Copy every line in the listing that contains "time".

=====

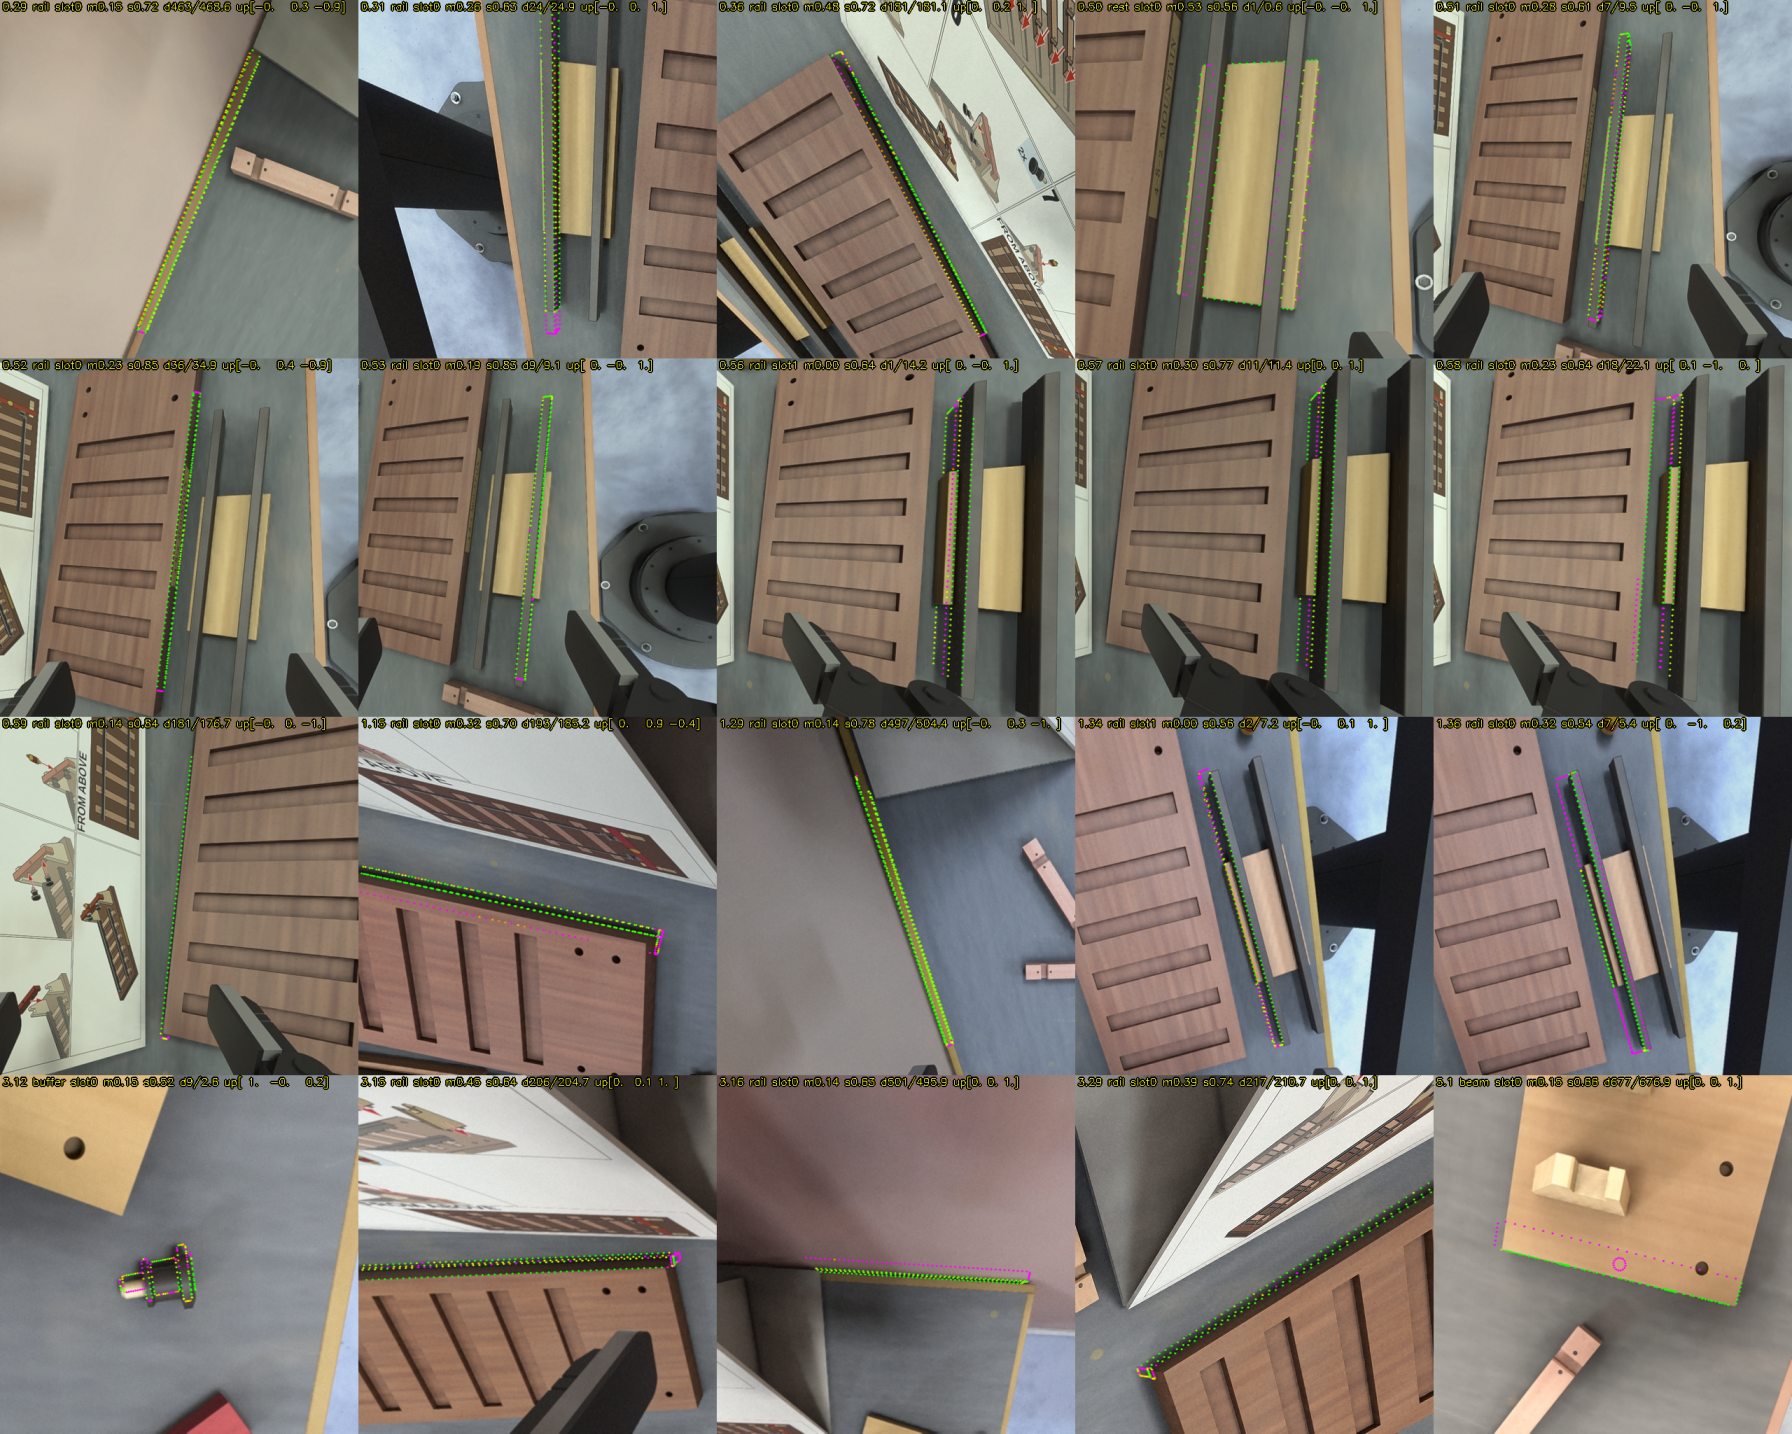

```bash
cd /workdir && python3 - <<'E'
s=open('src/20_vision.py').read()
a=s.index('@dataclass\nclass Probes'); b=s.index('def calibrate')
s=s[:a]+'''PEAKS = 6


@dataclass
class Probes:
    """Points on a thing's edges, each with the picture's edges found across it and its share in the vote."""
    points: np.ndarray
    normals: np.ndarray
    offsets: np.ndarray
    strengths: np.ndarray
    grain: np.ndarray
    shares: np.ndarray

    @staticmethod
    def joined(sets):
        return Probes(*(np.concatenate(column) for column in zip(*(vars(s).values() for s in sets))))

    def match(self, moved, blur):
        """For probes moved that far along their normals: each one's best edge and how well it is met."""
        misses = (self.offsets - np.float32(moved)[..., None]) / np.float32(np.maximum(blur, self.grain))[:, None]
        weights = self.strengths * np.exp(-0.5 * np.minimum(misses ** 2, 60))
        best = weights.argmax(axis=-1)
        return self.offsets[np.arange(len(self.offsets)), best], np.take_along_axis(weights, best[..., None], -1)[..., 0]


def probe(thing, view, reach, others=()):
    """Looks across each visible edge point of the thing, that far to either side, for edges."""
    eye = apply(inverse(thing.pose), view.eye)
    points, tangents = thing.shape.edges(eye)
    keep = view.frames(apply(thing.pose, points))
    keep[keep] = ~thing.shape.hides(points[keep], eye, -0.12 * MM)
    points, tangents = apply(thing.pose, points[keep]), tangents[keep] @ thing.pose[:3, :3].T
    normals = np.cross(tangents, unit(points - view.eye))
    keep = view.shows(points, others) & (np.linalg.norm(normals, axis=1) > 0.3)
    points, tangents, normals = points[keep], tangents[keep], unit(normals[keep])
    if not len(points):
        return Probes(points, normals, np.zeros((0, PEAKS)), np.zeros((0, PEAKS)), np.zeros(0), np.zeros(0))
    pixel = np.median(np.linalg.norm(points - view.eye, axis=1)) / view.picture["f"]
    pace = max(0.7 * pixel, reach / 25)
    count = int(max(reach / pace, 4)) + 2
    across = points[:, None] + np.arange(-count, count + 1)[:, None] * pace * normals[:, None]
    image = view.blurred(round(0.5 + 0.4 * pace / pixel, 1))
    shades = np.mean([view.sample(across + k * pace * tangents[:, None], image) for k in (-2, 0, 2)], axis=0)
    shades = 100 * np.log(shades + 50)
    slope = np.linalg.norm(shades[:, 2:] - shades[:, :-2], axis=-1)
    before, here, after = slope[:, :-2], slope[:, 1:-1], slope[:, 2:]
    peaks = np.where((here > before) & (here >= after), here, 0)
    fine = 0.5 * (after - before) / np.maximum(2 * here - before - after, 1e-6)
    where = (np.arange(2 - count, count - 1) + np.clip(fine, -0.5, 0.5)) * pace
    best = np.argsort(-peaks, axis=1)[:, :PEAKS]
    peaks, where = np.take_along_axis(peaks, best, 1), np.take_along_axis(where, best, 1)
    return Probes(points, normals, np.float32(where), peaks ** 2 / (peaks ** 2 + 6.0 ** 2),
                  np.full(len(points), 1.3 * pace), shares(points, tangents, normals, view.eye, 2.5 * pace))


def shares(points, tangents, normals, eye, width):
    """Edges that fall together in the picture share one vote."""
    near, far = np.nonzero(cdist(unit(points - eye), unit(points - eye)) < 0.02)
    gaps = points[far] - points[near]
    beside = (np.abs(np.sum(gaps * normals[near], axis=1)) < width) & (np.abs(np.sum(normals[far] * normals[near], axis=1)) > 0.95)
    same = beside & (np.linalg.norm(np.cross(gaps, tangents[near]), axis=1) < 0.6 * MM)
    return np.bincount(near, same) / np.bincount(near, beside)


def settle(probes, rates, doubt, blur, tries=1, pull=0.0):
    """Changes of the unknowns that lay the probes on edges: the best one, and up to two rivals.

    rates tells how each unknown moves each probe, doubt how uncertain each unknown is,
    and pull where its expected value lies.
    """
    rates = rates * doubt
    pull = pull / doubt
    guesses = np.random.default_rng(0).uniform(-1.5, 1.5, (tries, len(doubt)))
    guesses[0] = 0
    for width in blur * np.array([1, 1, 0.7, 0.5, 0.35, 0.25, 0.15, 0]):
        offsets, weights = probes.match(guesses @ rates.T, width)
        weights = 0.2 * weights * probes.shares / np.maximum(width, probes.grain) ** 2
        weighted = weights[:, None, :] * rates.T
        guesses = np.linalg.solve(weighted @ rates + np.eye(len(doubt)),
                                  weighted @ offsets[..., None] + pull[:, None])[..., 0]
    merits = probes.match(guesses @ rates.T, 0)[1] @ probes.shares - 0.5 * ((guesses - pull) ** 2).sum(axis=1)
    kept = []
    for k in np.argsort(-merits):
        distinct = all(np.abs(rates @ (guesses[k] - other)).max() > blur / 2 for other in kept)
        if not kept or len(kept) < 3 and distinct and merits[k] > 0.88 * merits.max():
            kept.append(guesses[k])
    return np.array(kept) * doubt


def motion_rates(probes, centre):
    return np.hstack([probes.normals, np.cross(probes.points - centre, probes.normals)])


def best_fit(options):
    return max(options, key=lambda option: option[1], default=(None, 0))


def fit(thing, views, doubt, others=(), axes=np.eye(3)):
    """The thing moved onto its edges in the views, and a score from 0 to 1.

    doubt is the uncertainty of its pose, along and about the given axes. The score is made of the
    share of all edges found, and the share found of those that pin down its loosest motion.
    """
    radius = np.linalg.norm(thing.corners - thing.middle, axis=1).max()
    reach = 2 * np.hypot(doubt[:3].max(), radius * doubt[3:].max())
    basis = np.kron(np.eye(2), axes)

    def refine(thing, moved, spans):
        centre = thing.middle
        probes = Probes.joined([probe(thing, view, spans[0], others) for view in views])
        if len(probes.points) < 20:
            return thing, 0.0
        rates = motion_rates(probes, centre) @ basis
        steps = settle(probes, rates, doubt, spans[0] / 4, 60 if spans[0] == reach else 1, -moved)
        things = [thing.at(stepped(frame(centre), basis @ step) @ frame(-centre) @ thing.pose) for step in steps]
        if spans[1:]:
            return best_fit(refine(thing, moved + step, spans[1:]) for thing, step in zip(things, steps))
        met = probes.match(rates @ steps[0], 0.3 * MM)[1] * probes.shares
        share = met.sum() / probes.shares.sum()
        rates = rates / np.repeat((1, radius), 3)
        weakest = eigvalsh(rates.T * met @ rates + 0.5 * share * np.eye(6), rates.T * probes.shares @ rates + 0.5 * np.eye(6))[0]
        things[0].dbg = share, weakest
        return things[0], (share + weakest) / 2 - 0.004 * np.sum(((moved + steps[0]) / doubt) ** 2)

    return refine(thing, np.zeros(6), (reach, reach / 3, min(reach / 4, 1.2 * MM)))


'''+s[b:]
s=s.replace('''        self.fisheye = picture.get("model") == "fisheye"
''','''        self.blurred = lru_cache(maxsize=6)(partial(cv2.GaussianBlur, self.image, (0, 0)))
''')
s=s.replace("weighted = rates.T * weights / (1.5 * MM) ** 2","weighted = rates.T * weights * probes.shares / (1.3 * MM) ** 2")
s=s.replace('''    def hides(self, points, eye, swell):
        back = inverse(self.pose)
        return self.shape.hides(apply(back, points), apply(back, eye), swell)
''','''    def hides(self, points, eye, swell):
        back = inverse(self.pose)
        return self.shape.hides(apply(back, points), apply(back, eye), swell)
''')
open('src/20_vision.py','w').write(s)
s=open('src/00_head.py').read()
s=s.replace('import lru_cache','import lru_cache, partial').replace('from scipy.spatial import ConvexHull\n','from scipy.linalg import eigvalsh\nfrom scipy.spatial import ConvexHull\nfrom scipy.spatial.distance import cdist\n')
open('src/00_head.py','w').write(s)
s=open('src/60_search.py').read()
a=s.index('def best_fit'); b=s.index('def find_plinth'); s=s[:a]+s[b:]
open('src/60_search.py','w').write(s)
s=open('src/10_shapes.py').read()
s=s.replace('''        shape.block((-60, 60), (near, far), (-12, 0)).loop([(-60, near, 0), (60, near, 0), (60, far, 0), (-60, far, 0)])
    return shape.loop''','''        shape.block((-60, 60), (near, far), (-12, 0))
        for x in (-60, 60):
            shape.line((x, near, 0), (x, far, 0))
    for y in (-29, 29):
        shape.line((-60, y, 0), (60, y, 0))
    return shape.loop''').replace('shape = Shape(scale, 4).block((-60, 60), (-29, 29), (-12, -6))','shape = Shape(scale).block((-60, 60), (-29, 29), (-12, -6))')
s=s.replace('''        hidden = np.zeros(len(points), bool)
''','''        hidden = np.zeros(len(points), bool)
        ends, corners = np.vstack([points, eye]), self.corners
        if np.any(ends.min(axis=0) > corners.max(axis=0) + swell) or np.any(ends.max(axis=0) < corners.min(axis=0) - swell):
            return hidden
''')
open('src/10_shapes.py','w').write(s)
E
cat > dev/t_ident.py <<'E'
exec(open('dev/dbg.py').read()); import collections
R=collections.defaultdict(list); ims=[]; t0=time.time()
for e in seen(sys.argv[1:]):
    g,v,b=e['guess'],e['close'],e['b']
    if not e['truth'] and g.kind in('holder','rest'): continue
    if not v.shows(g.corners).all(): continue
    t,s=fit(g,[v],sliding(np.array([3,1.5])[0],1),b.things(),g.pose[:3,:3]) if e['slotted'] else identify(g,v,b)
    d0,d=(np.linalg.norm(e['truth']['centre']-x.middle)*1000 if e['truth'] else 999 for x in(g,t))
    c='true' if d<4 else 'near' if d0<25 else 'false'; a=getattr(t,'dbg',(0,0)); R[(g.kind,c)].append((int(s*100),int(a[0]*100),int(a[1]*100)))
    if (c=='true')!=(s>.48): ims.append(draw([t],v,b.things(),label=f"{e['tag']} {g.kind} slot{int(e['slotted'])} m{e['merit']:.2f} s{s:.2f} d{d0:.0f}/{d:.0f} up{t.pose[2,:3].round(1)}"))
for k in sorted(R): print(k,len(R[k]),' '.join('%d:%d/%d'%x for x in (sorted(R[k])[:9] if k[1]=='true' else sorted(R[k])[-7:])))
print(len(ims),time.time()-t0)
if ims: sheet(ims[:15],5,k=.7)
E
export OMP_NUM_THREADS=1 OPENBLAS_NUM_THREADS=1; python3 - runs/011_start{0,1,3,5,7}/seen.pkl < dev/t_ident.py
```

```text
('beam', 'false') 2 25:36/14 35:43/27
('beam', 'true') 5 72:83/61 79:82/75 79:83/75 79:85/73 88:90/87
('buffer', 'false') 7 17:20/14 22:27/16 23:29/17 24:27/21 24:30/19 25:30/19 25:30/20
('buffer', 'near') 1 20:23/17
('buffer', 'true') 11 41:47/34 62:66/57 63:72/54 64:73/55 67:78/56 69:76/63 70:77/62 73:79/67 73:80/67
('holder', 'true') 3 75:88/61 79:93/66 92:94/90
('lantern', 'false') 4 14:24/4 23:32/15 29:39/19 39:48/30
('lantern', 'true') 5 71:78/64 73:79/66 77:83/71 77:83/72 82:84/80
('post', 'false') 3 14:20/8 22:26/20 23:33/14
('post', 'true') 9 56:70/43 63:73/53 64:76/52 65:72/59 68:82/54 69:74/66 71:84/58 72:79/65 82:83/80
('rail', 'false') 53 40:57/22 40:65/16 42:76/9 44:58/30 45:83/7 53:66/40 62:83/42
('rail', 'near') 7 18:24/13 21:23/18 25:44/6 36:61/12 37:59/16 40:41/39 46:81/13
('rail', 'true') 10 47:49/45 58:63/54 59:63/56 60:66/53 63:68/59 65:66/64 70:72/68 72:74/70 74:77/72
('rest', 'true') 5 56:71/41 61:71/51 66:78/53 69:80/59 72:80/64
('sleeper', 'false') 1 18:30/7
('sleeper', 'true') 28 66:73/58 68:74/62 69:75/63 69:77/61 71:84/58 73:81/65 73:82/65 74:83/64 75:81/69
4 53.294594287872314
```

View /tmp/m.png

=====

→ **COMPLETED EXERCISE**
R=collections.defaultdict(list); ims=[]; t0=time.time()
print(len(ims),time.time()-t0)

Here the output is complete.